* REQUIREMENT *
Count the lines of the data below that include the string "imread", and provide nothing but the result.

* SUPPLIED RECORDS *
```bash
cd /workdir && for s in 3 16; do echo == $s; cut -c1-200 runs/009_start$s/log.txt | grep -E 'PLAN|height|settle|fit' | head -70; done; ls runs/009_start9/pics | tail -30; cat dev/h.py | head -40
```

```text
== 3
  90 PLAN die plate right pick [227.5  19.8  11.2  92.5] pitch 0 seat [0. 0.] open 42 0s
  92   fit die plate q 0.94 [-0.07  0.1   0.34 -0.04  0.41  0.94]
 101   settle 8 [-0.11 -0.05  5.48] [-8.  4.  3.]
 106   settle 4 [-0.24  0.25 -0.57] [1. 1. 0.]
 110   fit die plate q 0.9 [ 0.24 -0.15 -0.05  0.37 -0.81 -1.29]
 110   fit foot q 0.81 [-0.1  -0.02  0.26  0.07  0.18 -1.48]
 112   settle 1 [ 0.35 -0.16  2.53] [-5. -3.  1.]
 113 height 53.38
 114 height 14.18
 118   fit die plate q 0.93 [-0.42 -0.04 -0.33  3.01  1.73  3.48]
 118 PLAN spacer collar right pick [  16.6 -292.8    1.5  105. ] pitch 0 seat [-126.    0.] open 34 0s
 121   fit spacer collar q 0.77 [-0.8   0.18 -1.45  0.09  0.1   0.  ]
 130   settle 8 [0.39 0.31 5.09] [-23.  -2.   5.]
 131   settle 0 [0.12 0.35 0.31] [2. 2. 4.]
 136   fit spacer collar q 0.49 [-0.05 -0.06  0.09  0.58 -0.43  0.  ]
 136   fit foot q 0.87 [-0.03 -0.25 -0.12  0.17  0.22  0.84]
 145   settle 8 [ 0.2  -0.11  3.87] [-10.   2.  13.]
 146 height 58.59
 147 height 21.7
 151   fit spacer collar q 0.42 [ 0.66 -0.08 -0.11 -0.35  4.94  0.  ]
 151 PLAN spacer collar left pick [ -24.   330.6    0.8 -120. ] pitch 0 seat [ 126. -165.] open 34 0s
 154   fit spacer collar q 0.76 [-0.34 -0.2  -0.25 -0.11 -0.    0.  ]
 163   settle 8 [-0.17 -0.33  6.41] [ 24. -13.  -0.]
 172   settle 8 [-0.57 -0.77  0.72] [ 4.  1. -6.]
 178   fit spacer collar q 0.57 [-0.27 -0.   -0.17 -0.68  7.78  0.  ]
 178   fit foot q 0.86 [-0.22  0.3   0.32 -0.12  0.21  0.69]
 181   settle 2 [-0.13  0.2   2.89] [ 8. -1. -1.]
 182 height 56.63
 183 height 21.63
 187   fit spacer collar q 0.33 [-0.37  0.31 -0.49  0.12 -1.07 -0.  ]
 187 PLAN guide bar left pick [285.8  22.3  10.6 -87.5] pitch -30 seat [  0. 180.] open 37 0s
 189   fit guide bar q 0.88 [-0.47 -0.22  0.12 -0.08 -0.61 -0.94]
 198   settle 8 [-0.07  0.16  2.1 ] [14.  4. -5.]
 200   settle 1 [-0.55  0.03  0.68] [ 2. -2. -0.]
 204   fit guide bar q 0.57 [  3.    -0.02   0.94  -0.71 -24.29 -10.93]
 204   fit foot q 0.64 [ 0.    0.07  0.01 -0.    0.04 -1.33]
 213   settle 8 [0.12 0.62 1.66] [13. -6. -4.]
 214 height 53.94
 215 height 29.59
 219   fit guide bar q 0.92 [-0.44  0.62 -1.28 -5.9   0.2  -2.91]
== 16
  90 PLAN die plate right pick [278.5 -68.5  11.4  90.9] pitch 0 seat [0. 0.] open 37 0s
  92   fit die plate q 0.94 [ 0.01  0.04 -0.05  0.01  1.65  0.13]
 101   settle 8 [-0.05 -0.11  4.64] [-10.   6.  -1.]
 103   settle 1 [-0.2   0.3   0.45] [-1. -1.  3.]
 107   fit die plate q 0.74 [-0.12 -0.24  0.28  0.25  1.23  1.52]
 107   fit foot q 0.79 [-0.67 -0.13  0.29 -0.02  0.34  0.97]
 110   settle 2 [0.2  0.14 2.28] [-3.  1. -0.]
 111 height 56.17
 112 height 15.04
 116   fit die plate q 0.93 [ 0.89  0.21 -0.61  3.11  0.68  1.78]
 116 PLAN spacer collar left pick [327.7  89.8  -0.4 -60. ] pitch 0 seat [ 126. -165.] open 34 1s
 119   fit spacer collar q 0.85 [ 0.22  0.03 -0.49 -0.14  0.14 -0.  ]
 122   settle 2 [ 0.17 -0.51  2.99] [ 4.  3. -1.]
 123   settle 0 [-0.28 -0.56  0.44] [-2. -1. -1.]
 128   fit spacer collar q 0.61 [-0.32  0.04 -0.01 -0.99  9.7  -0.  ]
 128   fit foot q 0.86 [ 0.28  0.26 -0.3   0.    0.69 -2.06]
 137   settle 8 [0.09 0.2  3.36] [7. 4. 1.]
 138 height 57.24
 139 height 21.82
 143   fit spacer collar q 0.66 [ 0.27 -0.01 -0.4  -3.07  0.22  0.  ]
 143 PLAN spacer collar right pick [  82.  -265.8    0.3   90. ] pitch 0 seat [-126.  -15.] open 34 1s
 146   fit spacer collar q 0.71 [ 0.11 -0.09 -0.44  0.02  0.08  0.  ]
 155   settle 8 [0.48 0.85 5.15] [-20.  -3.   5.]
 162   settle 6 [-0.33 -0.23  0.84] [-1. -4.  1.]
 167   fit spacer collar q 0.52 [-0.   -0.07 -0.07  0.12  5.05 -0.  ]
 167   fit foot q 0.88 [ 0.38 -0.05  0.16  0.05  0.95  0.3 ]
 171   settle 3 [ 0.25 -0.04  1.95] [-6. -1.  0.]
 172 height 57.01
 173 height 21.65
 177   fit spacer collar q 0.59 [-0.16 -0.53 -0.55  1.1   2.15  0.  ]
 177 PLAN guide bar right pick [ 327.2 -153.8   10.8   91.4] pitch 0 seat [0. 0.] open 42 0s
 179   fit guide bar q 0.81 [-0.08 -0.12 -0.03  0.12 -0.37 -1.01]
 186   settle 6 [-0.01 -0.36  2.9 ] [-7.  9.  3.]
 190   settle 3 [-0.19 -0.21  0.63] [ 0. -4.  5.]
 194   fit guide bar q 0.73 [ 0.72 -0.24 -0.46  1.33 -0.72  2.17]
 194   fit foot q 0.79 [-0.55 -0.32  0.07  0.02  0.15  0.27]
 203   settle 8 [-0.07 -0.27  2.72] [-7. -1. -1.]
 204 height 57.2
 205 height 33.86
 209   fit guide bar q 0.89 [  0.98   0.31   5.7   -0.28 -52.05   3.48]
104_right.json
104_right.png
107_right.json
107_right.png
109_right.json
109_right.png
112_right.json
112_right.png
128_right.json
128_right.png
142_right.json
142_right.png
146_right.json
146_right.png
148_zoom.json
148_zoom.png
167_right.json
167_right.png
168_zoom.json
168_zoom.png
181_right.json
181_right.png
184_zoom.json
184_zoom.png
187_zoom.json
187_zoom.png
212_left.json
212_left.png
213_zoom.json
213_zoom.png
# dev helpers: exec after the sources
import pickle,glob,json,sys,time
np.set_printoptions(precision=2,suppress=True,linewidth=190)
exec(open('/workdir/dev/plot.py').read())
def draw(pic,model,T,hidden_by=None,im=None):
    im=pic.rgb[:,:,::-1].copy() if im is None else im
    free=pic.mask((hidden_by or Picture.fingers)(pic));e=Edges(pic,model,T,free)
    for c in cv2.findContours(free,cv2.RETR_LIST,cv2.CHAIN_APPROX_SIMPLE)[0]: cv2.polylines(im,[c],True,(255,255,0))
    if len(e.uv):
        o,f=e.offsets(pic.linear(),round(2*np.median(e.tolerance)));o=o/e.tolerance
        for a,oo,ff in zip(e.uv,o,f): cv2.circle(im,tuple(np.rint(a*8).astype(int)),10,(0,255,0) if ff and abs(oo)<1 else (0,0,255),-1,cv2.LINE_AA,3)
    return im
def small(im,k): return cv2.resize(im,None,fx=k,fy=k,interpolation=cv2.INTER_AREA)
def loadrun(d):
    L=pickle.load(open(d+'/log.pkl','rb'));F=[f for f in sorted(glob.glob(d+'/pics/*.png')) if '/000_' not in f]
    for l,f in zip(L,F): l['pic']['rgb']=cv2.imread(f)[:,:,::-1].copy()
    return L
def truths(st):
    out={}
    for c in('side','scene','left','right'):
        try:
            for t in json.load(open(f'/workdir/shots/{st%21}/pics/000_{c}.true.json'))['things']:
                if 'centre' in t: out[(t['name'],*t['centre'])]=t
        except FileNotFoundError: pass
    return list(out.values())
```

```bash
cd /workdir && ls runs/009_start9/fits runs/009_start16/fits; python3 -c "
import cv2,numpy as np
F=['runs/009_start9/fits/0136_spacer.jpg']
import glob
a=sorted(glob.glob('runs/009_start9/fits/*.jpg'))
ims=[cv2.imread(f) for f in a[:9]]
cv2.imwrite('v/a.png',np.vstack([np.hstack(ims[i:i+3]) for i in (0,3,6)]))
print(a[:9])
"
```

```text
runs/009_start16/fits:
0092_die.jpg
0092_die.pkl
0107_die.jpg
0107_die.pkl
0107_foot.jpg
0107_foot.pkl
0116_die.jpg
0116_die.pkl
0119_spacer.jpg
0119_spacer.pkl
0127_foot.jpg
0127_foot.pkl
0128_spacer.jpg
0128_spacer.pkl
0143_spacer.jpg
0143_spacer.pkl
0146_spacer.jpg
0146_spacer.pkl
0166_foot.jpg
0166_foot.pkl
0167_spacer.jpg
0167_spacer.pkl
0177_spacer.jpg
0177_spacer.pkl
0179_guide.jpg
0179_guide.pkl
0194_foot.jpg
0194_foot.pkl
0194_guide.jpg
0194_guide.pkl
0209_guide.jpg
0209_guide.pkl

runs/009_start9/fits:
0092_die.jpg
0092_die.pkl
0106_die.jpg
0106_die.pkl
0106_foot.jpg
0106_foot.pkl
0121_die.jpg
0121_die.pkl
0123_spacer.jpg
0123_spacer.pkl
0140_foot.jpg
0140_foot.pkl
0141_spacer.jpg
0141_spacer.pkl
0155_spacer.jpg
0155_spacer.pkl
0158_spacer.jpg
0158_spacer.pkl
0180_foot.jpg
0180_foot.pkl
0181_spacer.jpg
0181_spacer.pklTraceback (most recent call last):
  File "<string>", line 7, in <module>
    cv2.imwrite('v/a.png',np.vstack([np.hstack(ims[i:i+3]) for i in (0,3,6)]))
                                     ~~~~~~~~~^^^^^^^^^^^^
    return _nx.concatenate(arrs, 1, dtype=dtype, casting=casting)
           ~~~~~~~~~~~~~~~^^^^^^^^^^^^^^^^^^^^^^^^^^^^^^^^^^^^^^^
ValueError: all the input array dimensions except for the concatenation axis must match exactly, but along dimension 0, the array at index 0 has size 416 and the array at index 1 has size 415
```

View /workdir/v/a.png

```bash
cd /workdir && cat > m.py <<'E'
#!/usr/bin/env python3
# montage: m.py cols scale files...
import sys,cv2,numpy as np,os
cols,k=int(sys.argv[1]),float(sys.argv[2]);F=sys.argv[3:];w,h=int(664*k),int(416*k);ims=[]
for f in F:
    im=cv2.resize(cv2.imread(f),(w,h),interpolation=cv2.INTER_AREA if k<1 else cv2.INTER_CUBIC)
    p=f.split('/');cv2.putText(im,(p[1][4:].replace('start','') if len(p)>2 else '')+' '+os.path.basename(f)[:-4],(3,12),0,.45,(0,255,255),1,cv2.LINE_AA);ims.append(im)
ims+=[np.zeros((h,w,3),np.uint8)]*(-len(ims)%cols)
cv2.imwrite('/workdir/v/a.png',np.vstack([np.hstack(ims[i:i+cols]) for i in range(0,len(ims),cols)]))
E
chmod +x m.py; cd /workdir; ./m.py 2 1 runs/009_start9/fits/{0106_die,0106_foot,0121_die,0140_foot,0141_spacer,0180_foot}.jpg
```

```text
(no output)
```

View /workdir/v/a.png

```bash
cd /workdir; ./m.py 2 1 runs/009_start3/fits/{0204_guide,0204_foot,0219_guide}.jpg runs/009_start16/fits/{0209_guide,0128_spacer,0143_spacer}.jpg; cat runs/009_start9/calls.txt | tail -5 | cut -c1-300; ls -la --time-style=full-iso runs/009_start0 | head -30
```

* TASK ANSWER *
3